Кромешная темнота заполняет все вокруг. Вязким илом она наливается до потолка и обволакивает тебя. Ты теряешься в пространстве и времени, пятишься назад вслепую, безотчетно и неясно, совершенно потеряно. И все, что для тебя теперь осталось – это шум безобразного отродья впереди и проклятый стук.
«Тук-тук»!
Ногой бьешься обо что-то. Что-то движется над тобой и летит вниз, сквозь шум из спальни слышишь звон за спиной. Замираешь на месте, весь обращаешься в ухо. Оно услышало?..
Ждешь минуту... час... вечность...Тварь продолжает грохотать впереди. Значит не услышала, значит пронесло. Делаешь осторожный шаг назад, и зажимаешь рот, чтобы не закричать от боли: в колено вонзается что-то острое. Тянешь руку, достаешь из-под ноги розу. Ты ощупываешь цветок. Роза совершенно сухая, лепестки осыпались, остались пылью на пальцах, а иглы вытянулись и заострились. Розы лежат вперемежку со стеклом у твоих ног. Ты хочешь их обойти, но не знаешь, куда ступить. Делаешь шаг. Укол. В другую сторону. Снова укол, в этот раз – стекло: ты чувствуешь, как по ноге растекается влага. Сжимаешь зубами запястье и идешь напролом. Кровь заливает ноги и линолеум, колени скользят в кровавых лужах, но ты упорно продолжаешь ползти. Только бы успеть! Только бы спрятаться! Только бы не издать ни звука!..
«Тук-тук»!
Касаешься холодного и твердого. Стена. Наваливаешься спиной, переводишь дух насколько это возможно, глотаешь вновь накатившие слезы. Ты почти спасся... А, может, загнал себя в тупик... В любом случае, теперь нужно прятаться, ползти в угол за кровать. И скорее, пока чудовище его не заметило.
Ты двигаешься вдоль стены, рукой ощупывая шершавые обои. Руки у тебя липкие и влажные от крови, на стене, должно быть, остаются отпечатки, но ты о них не думаешь, ты думаешь лишь о спасительном укрытии и об ужасе, громящем квартиру.
«ТУК-ТУК»!
Время тянется бесконечно долго...
«ТУК-ТУК»!
Вперед... Еще немного... Совсем чуть-чуть... Как болят колени!..
«ТУК-ТУК»!
Ты добрался. Вот она, кровать, вот смежная стена и угол...
Что-то большое упало в спальне, должно быть, шкаф.
«ТУК-ТУК»!
Скорее! Забраться! Забиться! Быстрее!.. Ты успел! Ты добрался! Ты смог!.. Теперь надо только подождать…
«ТУК-ТУК»!..
Шум прекратился внезапно, вслед за ним оборвался и стук. Наступила тишина. Абсолютная замогильная тишина. Ты вслушиваешься в эту тишину. Минута, две, три... На мгновение из коридора доносится шорох, но тотчас затихает и весь мир снова становится тишиной. Оно никуда не ушло. Оно стоит в коридоре и слушает. Оно хочет услышать тебя. Оно голодно. Оно хочет есть.

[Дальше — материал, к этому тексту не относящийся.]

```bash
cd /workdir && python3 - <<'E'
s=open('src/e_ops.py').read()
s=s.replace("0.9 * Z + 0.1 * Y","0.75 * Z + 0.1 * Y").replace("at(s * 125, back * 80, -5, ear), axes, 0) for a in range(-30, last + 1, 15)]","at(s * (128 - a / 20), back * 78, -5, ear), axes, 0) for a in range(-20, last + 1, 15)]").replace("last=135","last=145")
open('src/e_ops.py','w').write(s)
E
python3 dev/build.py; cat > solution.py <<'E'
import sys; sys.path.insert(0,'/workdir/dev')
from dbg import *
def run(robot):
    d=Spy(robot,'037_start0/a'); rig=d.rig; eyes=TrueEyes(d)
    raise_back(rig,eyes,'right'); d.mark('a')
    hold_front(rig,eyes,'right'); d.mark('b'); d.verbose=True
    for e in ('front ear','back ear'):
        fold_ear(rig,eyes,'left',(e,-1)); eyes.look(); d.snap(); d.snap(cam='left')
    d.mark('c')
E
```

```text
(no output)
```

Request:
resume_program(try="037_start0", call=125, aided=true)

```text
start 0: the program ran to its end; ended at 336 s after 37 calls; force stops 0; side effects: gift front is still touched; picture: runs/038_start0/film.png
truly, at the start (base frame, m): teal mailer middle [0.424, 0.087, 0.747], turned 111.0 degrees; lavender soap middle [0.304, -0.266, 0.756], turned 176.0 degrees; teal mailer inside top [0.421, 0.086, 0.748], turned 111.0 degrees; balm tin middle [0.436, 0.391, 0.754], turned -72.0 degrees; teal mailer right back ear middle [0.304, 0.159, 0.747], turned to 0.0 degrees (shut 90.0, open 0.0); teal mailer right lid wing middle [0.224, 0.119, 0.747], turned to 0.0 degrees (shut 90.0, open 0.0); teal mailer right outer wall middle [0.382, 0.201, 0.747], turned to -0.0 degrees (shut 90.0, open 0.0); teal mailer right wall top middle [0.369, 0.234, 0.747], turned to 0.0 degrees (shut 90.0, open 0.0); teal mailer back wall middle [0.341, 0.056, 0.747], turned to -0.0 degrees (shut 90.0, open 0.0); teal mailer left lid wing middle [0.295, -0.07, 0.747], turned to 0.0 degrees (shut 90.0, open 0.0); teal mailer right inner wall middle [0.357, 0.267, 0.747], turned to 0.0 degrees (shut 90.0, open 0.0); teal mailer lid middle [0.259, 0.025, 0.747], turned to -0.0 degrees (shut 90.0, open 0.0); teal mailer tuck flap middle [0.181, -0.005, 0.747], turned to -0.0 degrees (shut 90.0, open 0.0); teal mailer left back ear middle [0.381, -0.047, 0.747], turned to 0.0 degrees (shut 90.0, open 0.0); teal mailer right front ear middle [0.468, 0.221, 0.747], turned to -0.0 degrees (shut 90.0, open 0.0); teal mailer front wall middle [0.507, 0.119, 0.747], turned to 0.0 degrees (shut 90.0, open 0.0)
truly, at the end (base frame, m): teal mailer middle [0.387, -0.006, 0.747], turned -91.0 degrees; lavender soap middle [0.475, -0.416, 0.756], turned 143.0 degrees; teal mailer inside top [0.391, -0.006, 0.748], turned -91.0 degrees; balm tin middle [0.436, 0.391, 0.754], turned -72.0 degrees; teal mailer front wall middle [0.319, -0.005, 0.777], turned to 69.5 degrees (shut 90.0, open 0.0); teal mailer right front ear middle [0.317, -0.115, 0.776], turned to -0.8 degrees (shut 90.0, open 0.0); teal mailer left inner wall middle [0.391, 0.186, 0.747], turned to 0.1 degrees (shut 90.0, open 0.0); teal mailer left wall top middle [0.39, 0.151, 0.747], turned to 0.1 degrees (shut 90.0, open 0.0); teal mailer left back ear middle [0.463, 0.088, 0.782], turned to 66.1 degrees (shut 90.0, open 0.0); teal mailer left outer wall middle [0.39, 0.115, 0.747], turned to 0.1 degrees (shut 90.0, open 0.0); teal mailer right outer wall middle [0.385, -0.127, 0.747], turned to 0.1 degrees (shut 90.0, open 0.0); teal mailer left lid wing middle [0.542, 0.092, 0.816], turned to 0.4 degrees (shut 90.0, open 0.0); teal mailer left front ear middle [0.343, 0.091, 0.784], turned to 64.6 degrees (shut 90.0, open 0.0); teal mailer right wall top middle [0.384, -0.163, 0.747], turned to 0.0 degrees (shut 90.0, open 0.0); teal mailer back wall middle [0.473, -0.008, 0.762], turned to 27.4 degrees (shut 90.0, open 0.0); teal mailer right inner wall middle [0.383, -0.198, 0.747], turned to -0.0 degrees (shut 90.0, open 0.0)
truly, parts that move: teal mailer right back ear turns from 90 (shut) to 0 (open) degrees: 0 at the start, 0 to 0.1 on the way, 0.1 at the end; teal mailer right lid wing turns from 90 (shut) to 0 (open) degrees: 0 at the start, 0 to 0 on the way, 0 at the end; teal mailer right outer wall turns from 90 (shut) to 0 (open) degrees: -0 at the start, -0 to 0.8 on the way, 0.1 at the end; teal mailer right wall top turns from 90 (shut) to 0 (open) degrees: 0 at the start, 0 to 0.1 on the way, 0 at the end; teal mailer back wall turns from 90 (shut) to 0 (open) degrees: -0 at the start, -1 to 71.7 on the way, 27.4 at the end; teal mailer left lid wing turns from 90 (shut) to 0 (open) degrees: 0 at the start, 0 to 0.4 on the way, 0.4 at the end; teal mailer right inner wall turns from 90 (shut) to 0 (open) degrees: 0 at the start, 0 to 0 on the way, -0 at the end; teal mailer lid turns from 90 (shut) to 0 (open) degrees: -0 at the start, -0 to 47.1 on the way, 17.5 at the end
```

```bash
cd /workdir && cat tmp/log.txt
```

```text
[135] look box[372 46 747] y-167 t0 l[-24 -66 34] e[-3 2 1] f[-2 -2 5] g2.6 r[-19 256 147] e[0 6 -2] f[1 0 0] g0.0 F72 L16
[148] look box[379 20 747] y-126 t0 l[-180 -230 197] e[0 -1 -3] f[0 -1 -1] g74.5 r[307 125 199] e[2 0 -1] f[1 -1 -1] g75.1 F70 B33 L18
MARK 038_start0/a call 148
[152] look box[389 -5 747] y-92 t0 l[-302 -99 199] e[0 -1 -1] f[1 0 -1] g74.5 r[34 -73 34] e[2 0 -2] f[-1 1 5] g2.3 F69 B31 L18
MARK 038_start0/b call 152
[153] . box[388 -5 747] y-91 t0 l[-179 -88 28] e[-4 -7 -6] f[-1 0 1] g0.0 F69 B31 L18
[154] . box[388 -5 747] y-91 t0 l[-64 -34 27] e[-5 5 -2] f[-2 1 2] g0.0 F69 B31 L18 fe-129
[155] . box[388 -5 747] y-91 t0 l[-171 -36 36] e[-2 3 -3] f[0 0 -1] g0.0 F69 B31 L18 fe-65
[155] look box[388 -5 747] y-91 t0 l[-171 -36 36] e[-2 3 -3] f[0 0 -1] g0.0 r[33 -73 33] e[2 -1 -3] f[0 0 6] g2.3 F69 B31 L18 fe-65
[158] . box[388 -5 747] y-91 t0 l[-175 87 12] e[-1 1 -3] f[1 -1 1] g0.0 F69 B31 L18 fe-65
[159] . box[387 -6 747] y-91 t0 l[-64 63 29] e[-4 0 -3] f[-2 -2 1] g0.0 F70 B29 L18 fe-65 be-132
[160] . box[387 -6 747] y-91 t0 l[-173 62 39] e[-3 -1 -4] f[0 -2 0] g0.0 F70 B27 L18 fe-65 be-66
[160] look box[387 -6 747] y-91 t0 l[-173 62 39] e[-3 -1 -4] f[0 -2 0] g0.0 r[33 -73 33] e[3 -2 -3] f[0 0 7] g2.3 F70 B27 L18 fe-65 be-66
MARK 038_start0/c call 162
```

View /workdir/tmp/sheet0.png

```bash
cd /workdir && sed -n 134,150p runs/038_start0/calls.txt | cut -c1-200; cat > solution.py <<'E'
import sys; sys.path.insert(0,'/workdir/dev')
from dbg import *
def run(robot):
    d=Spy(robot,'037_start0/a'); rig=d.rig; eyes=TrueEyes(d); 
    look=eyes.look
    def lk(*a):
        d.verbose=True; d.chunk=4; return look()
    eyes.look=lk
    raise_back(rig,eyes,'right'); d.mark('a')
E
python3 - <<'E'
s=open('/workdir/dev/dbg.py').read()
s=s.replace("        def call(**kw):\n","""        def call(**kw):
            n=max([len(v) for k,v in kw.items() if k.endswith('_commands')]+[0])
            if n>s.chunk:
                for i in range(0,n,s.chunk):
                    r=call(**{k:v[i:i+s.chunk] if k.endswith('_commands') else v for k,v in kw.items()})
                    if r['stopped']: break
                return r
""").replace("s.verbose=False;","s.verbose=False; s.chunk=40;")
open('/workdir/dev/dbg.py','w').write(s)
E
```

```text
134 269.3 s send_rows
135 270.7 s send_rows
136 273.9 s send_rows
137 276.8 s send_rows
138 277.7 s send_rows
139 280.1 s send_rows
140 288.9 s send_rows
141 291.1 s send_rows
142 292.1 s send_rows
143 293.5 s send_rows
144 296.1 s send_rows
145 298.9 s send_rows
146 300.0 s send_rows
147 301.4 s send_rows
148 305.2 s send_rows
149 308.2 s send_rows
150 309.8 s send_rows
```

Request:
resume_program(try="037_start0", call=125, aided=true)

Ты стараешься дышать как можно реже, прикрываешь рот руками. Самое страшное позади, оно не нашло тебя, оно не знает, что ты здесь. Теперь главное – дождаться утра, не выдать себя, не издать ни звука... Тихо... Тихо...
Где-то над головой бьют старинные часы...
***
Новгородцев Андрей Юрьевич, 1949 года рождения. Скончался в ночь с 30 на 31 октября на 78 году жизни от острой сердечной недостаточности. Полицию вызвал сосед снизу, когда на потолке прихожей проступило желтое пятно, а запах из запертой квартиры стал невыносим.
(Запись в журнале оперативного дежурного ОВД ВВЦ г. Москвы.)